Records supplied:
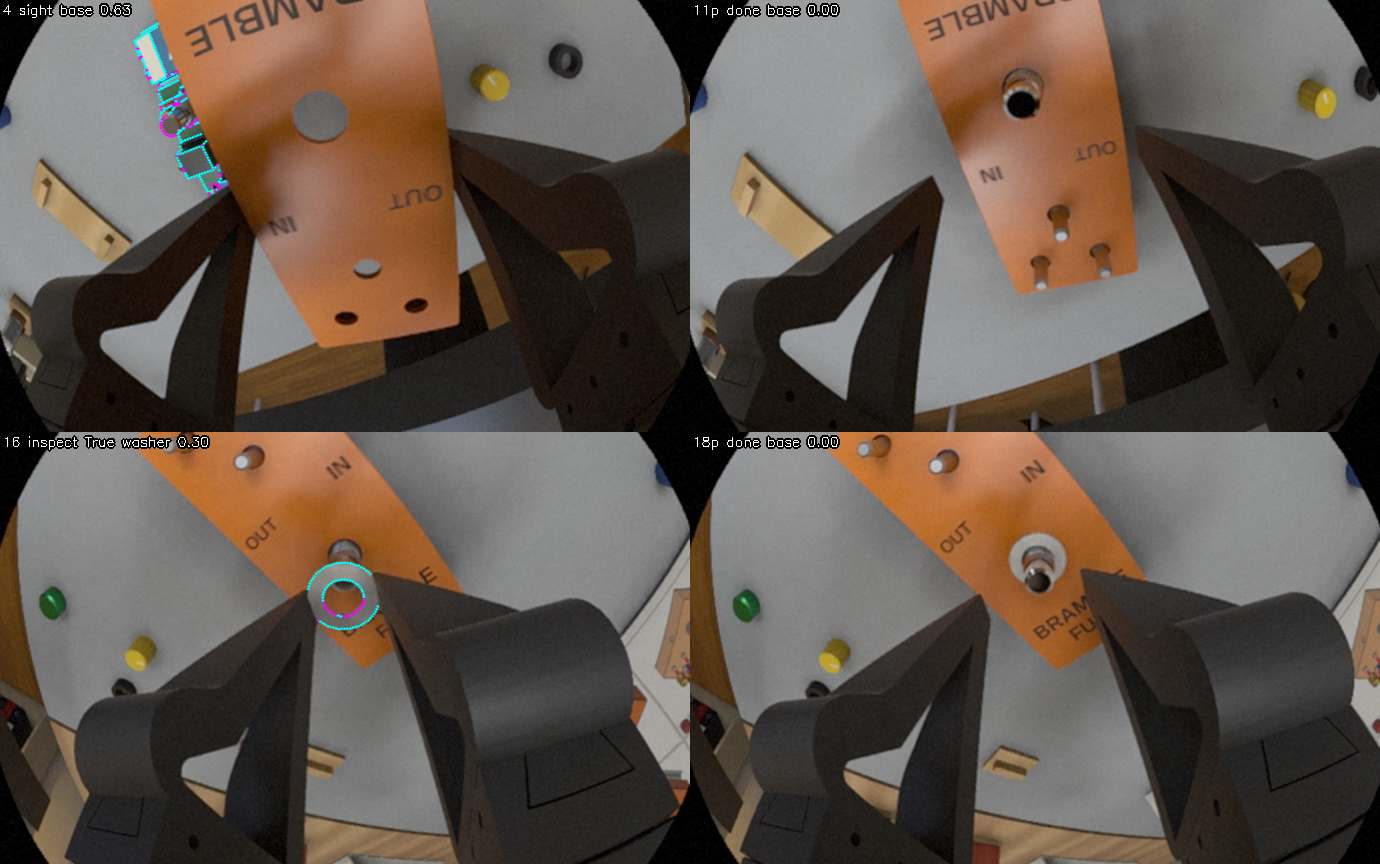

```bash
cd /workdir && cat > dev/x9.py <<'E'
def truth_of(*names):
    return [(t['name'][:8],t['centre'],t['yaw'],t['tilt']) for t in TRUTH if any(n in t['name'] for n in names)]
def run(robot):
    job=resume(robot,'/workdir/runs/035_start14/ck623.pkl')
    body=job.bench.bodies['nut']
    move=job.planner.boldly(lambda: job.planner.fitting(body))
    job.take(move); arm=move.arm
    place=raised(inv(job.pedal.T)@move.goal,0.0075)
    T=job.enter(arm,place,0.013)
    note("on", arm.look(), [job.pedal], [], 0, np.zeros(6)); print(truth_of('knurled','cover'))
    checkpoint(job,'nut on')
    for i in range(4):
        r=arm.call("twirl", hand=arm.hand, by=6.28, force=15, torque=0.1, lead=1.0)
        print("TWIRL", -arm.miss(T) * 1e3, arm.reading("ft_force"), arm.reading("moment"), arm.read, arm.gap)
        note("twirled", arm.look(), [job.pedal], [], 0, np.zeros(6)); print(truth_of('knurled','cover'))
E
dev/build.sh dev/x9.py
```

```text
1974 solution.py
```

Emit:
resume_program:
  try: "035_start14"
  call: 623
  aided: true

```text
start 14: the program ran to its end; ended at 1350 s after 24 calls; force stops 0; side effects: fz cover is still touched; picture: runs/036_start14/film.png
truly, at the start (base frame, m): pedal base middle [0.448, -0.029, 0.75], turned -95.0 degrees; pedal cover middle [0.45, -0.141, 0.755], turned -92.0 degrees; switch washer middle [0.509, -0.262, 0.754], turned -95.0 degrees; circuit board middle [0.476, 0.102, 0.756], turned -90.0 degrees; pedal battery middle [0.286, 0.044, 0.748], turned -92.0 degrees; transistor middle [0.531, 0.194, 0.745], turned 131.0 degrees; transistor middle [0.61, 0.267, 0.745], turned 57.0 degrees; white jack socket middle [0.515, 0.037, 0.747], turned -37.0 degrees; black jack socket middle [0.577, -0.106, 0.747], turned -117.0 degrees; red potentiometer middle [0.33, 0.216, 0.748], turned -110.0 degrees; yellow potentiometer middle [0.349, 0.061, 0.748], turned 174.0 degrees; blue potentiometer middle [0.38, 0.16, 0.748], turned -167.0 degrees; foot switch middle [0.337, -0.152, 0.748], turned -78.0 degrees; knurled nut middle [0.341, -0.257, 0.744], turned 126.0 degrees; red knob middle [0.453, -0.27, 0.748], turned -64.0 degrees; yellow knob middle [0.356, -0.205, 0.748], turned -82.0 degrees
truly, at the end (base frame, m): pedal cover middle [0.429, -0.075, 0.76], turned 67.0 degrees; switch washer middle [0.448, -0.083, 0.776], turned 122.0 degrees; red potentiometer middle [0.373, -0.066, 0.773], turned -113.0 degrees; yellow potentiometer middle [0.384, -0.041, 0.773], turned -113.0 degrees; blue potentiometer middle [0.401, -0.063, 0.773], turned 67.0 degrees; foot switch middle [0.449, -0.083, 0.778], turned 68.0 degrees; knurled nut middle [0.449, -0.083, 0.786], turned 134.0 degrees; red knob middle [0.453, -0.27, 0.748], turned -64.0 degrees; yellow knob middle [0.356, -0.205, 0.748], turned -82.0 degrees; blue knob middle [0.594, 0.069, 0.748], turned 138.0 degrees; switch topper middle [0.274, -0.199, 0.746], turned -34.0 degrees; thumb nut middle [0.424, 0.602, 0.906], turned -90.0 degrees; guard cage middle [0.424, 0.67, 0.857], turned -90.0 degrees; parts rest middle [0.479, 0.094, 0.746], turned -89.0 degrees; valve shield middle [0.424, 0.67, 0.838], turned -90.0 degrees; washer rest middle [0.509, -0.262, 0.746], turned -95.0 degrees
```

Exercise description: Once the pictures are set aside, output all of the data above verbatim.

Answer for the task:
```bash
cd /workdir && cat > dev/x9.py <<'E'
def truth_of(*names):
    return [(t['name'][:8],t['centre'],t['yaw'],t['tilt']) for t in TRUTH if any(n in t['name'] for n in names)]
def run(robot):
    job=resume(robot,'/workdir/runs/035_start14/ck623.pkl')
    body=job.bench.bodies['nut']
    move=job.planner.boldly(lambda: job.planner.fitting(body))
    job.take(move); arm=move.arm
    place=raised(inv(job.pedal.T)@move.goal,0.0075)
    T=job.enter(arm,place,0.013)
    note("on", arm.look(), [job.pedal], [], 0, np.zeros(6)); print(truth_of('knurled','cover'))
    checkpoint(job,'nut on')
    for i in range(4):
        r=arm.call("twirl", hand=arm.hand, by=6.28, force=15, torque=0.1, lead=1.0)
        print("TWIRL", -arm.miss(T) * 1e3, arm.reading("ft_force"), arm.reading("moment"), arm.read, arm.gap)
        note("twirled", arm.look(), [job.pedal], [], 0, np.zeros(6)); print(truth_of('knurled','cover'))
E
dev/build.sh dev/x9.py
```

```text
1974 solution.py
```

Emit:
resume_program:
  try: "035_start14"
  call: 623
  aided: true

```text
start 14: the program ran to its end; ended at 1350 s after 24 calls; force stops 0; side effects: fz cover is still touched; picture: runs/036_start14/film.png
truly, at the start (base frame, m): pedal base middle [0.448, -0.029, 0.75], turned -95.0 degrees; pedal cover middle [0.45, -0.141, 0.755], turned -92.0 degrees; switch washer middle [0.509, -0.262, 0.754], turned -95.0 degrees; circuit board middle [0.476, 0.102, 0.756], turned -90.0 degrees; pedal battery middle [0.286, 0.044, 0.748], turned -92.0 degrees; transistor middle [0.531, 0.194, 0.745], turned 131.0 degrees; transistor middle [0.61, 0.267, 0.745], turned 57.0 degrees; white jack socket middle [0.515, 0.037, 0.747], turned -37.0 degrees; black jack socket middle [0.577, -0.106, 0.747], turned -117.0 degrees; red potentiometer middle [0.33, 0.216, 0.748], turned -110.0 degrees; yellow potentiometer middle [0.349, 0.061, 0.748], turned 174.0 degrees; blue potentiometer middle [0.38, 0.16, 0.748], turned -167.0 degrees; foot switch middle [0.337, -0.152, 0.748], turned -78.0 degrees; knurled nut middle [0.341, -0.257, 0.744], turned 126.0 degrees; red knob middle [0.453, -0.27, 0.748], turned -64.0 degrees; yellow knob middle [0.356, -0.205, 0.748], turned -82.0 degrees
truly, at the end (base frame, m): pedal cover middle [0.429, -0.075, 0.76], turned 67.0 degrees; switch washer middle [0.448, -0.083, 0.776], turned 122.0 degrees; red potentiometer middle [0.373, -0.066, 0.773], turned -113.0 degrees; yellow potentiometer middle [0.384, -0.041, 0.773], turned -113.0 degrees; blue potentiometer middle [0.401, -0.063, 0.773], turned 67.0 degrees; foot switch middle [0.449, -0.083, 0.778], turned 68.0 degrees; knurled nut middle [0.449, -0.083, 0.786], turned 134.0 degrees; red knob middle [0.453, -0.27, 0.748], turned -64.0 degrees; yellow knob middle [0.356, -0.205, 0.748], turned -82.0 degrees; blue knob middle [0.594, 0.069, 0.748], turned 138.0 degrees; switch topper middle [0.274, -0.199, 0.746], turned -34.0 degrees; thumb nut middle [0.424, 0.602, 0.906], turned -90.0 degrees; guard cage middle [0.424, 0.67, 0.857], turned -90.0 degrees; parts rest middle [0.479, 0.094, 0.746], turned -89.0 degrees; valve shield middle [0.424, 0.67, 0.838], turned -90.0 degrees; washer rest middle [0.509, -0.262, 0.746], turned -95.0 degrees
```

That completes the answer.